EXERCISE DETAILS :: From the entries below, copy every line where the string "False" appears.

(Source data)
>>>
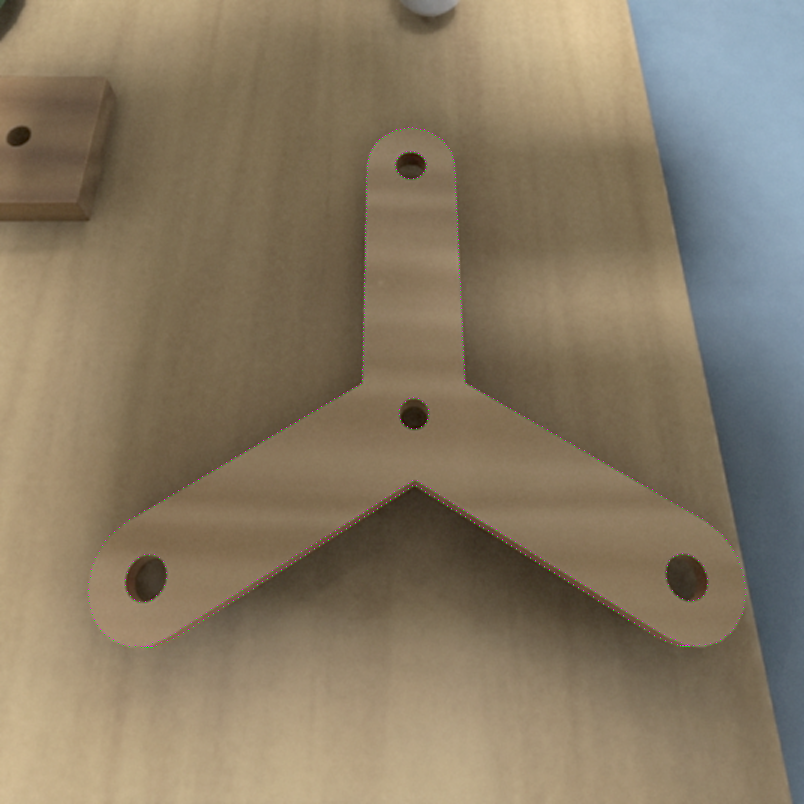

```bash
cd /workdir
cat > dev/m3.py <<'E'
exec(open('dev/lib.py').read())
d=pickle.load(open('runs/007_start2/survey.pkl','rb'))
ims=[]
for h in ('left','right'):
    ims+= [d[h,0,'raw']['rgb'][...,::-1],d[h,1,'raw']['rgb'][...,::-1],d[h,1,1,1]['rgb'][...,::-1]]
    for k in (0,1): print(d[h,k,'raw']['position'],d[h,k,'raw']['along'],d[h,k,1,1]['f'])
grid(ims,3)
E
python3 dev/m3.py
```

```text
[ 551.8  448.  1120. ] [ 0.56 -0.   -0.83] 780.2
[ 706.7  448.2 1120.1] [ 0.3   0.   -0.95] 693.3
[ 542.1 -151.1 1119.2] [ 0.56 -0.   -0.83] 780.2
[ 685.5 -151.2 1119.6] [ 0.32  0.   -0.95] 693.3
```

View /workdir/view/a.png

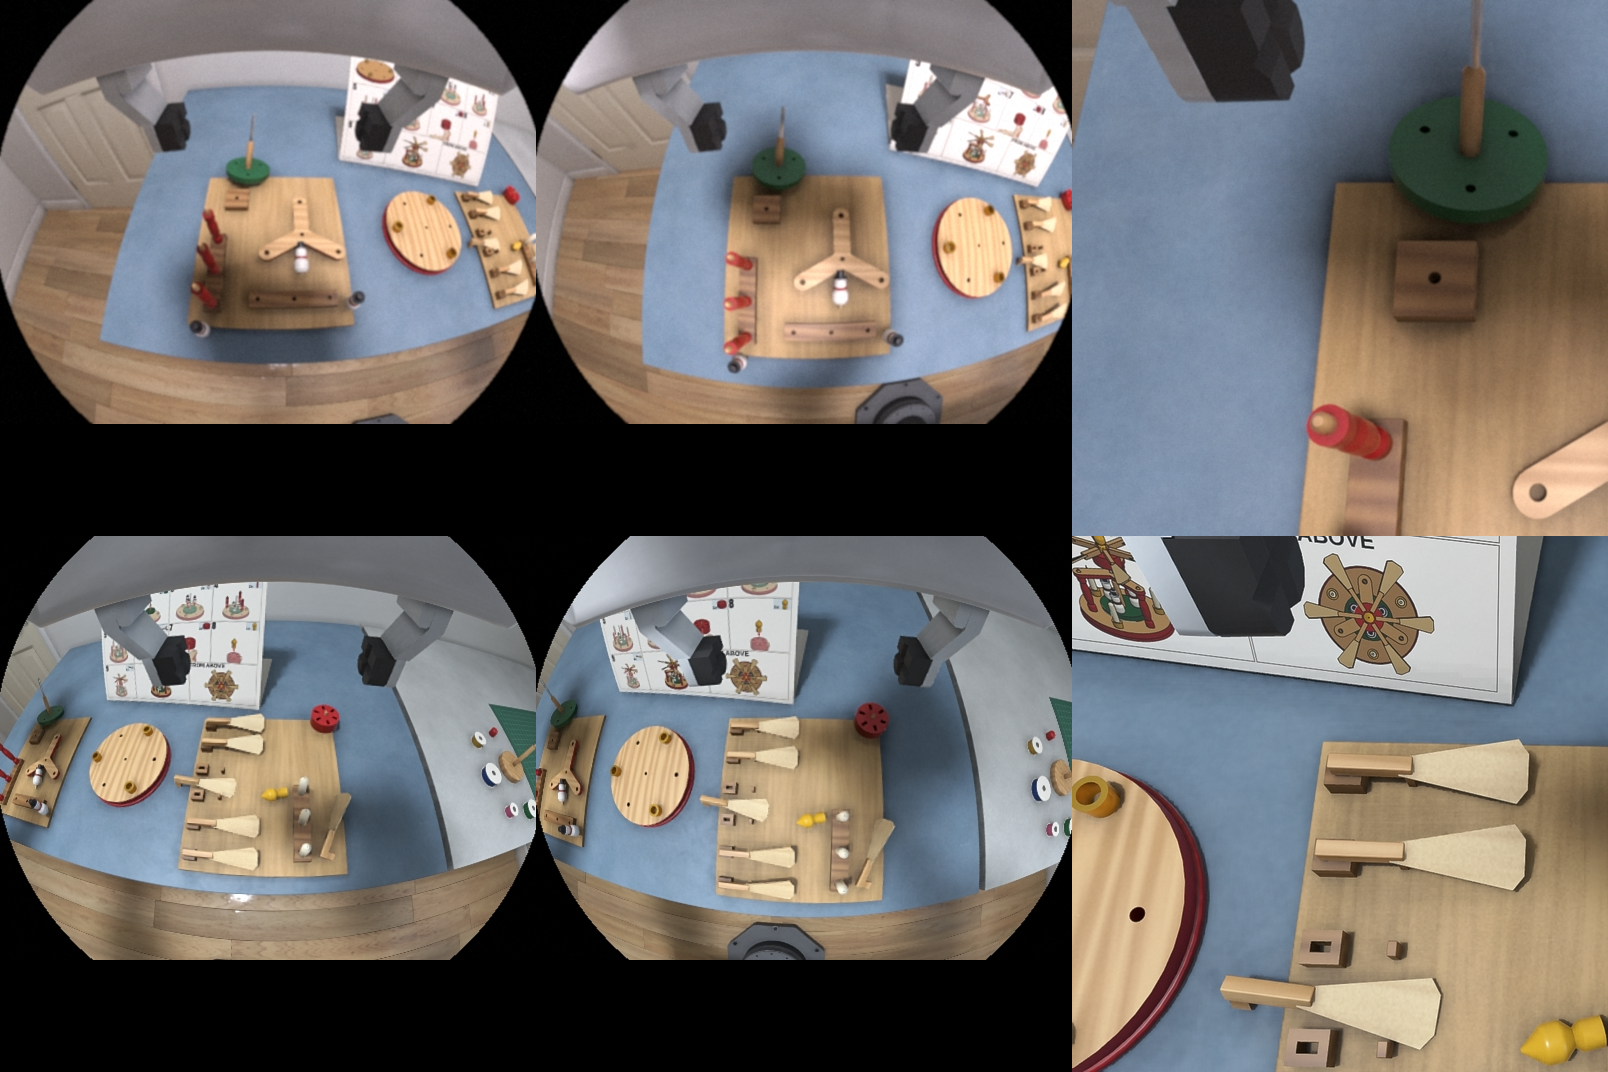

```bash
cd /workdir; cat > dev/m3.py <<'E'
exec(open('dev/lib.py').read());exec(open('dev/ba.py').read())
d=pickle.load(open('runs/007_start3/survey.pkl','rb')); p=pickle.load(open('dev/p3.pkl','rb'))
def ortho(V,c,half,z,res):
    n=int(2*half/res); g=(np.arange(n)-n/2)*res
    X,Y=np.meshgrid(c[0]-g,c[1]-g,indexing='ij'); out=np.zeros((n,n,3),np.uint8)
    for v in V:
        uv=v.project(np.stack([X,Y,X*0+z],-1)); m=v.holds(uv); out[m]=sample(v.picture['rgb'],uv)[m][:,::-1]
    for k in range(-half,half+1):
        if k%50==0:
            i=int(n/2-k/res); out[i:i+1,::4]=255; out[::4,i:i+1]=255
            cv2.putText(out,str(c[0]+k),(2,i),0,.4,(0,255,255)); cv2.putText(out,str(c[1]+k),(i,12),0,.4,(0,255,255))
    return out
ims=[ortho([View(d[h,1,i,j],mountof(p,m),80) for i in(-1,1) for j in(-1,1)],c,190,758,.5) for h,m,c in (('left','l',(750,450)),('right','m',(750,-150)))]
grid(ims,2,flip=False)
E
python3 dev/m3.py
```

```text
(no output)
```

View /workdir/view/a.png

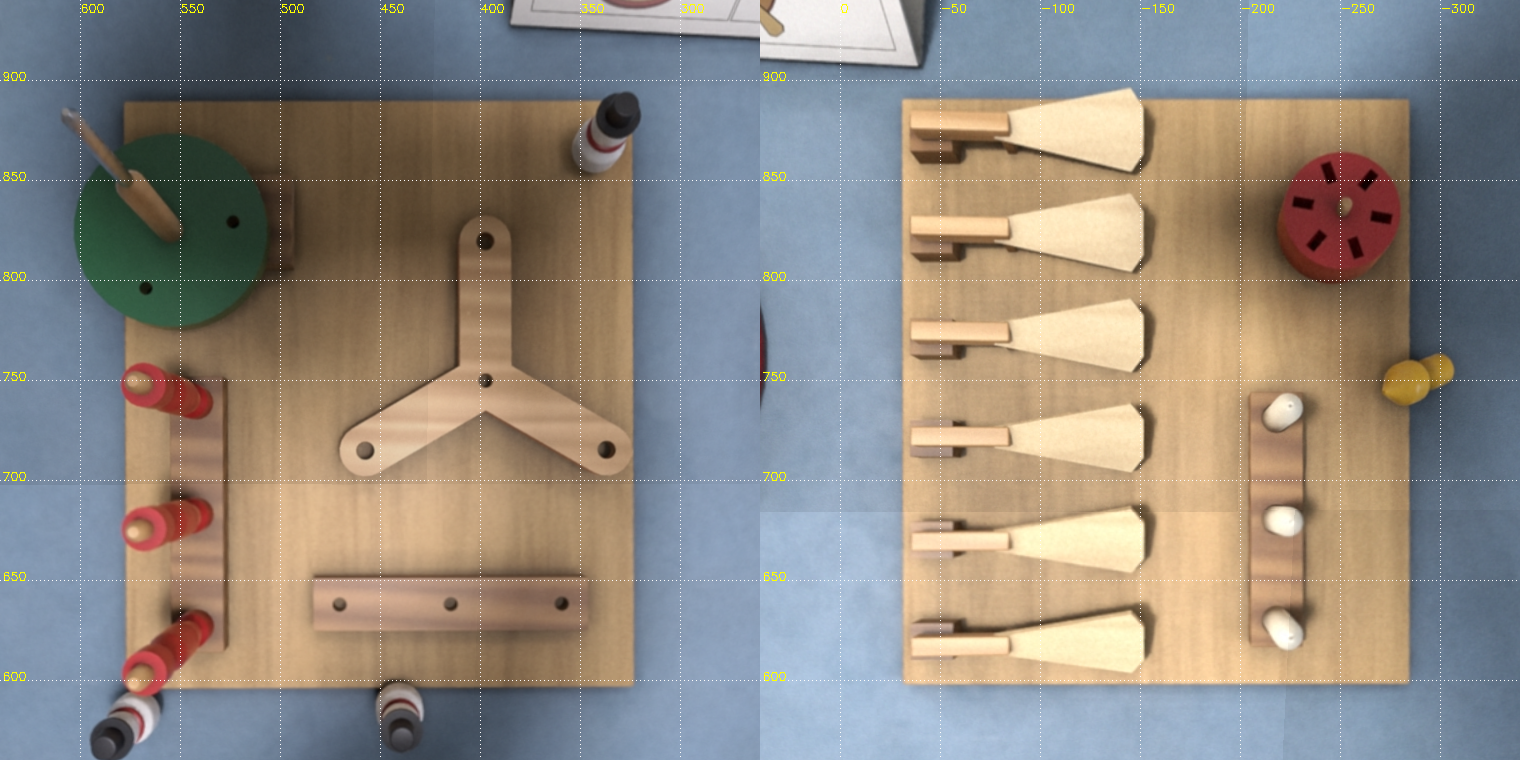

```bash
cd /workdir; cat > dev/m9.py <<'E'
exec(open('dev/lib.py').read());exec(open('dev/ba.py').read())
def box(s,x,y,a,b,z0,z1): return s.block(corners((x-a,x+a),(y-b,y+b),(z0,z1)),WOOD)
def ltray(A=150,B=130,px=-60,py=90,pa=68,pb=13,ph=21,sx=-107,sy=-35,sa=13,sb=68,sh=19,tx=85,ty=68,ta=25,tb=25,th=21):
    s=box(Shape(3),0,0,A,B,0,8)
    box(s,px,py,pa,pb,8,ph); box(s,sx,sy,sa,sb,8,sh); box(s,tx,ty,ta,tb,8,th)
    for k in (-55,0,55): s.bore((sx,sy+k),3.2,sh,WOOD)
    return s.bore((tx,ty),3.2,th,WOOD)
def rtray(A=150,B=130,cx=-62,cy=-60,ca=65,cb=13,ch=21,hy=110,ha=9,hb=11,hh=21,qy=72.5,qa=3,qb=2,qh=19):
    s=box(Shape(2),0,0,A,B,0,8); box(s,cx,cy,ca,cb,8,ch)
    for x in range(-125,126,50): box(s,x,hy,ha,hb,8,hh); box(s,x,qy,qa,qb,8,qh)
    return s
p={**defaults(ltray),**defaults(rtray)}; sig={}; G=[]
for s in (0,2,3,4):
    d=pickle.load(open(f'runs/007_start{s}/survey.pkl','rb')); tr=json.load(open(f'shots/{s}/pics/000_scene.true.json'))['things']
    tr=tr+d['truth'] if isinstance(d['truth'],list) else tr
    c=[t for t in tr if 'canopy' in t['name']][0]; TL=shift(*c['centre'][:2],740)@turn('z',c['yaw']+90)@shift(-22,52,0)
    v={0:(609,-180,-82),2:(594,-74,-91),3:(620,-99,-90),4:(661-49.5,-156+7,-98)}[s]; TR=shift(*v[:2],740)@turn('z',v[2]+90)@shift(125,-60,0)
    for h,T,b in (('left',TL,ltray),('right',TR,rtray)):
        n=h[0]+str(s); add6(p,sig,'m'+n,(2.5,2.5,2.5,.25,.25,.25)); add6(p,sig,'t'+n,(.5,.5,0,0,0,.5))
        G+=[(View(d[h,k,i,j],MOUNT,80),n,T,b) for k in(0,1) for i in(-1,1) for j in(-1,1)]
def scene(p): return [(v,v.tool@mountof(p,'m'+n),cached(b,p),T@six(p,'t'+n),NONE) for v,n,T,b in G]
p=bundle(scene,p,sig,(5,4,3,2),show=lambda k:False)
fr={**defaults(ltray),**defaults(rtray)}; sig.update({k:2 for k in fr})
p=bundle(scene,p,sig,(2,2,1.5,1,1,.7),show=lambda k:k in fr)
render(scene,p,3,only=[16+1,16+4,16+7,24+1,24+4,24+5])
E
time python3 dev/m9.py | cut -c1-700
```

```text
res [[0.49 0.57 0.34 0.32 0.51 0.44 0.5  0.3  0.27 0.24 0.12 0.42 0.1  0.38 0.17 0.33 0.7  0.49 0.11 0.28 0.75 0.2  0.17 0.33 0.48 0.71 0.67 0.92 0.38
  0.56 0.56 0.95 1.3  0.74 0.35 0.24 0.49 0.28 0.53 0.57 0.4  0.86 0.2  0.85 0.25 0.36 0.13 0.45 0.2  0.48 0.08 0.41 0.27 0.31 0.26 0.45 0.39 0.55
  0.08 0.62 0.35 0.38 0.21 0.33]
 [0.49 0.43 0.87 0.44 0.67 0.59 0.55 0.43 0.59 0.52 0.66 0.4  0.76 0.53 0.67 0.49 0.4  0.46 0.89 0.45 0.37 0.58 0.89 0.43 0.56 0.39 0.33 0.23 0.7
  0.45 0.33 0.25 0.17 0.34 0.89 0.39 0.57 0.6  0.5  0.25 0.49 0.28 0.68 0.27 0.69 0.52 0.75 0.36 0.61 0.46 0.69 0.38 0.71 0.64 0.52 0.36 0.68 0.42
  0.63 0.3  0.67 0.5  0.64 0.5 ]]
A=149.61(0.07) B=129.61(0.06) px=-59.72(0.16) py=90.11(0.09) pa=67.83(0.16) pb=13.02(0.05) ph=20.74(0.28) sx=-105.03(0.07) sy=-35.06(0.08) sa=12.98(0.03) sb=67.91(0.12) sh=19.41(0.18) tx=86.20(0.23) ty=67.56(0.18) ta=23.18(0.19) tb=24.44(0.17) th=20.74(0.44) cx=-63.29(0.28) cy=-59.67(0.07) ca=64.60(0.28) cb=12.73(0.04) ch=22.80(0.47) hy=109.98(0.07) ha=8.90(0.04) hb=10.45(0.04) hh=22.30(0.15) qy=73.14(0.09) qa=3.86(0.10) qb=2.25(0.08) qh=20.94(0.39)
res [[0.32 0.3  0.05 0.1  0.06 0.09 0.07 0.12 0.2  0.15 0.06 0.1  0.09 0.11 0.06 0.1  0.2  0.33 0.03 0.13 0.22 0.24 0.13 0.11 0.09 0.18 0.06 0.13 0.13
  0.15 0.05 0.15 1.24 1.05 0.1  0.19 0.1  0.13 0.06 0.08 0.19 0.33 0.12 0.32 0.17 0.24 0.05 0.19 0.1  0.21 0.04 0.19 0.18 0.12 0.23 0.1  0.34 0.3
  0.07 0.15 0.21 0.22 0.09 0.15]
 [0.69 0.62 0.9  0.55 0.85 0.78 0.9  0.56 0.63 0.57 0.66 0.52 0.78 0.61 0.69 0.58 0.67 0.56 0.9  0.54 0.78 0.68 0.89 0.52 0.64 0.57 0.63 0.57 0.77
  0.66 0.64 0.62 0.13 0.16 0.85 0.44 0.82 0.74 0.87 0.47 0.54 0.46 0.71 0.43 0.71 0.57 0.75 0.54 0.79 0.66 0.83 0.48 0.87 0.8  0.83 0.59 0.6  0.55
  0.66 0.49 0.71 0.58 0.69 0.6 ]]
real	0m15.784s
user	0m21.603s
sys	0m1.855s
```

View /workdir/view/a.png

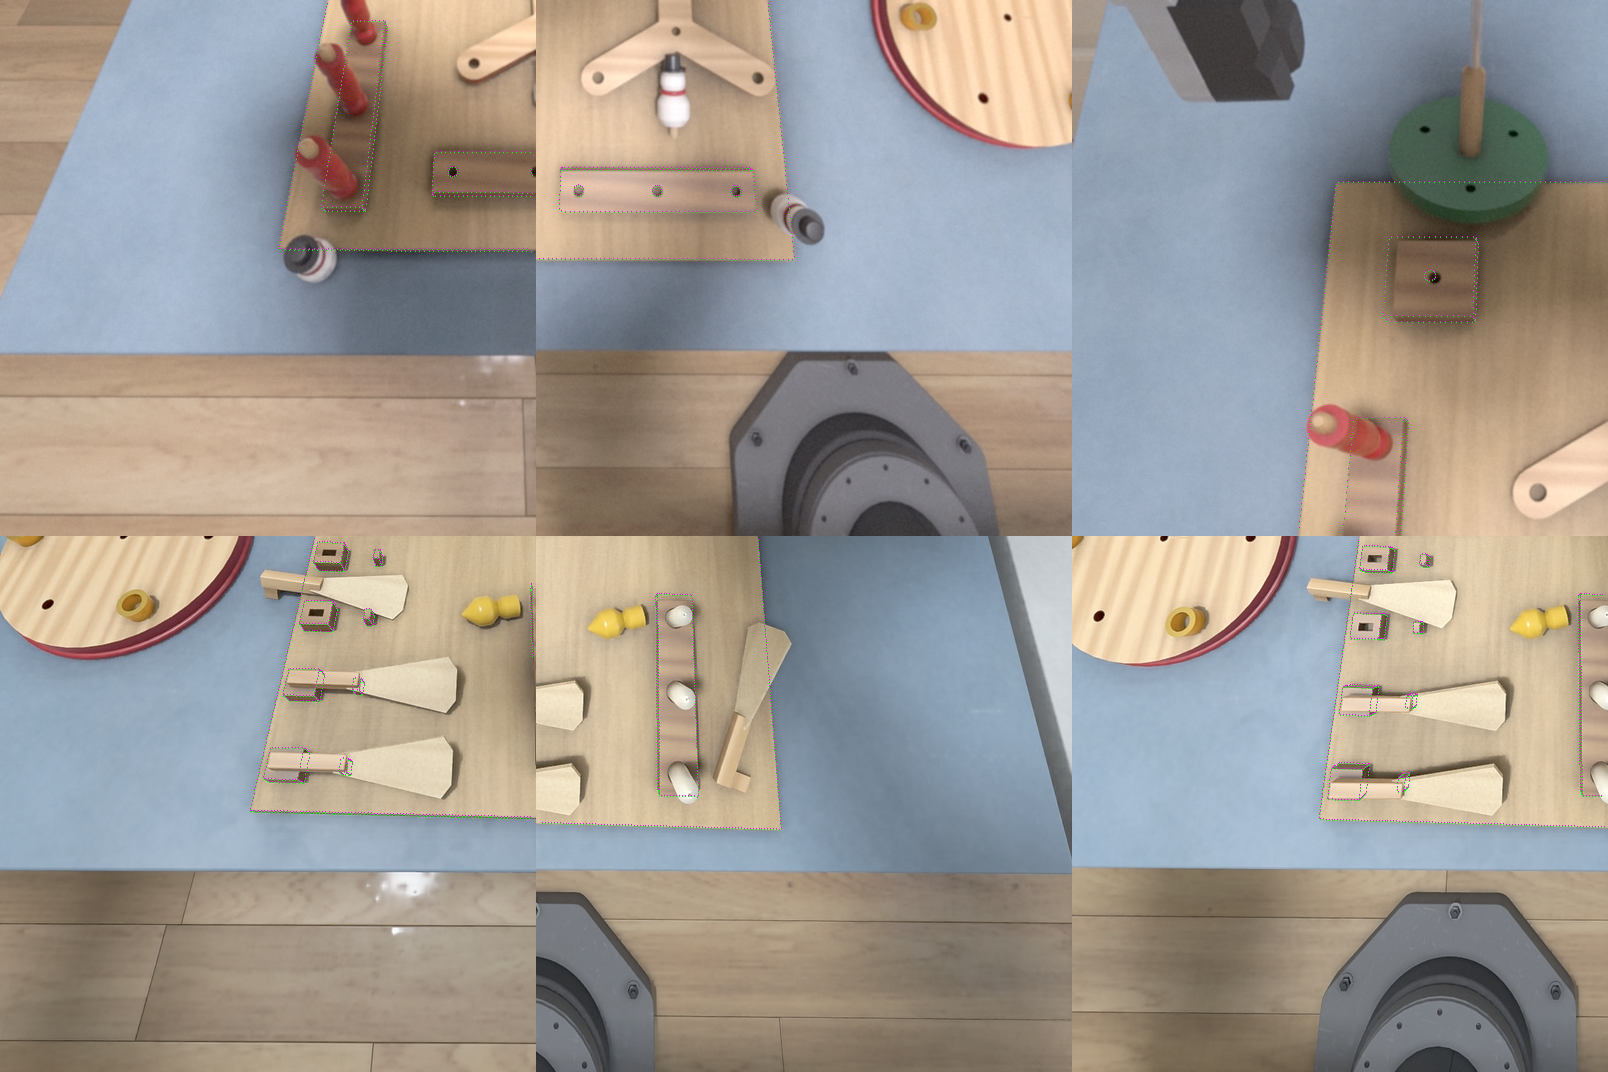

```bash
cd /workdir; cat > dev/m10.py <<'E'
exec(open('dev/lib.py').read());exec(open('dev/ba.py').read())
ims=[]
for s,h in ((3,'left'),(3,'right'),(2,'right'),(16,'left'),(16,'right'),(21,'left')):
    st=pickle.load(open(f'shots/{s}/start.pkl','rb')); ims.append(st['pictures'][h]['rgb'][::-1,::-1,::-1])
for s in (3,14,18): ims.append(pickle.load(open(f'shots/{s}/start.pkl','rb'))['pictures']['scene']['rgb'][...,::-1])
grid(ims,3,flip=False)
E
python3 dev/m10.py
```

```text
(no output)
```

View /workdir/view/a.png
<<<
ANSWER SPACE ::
grid(ims,2,flip=False)
p=bundle(scene,p,sig,(5,4,3,2),show=lambda k:False)
grid(ims,3,flip=False)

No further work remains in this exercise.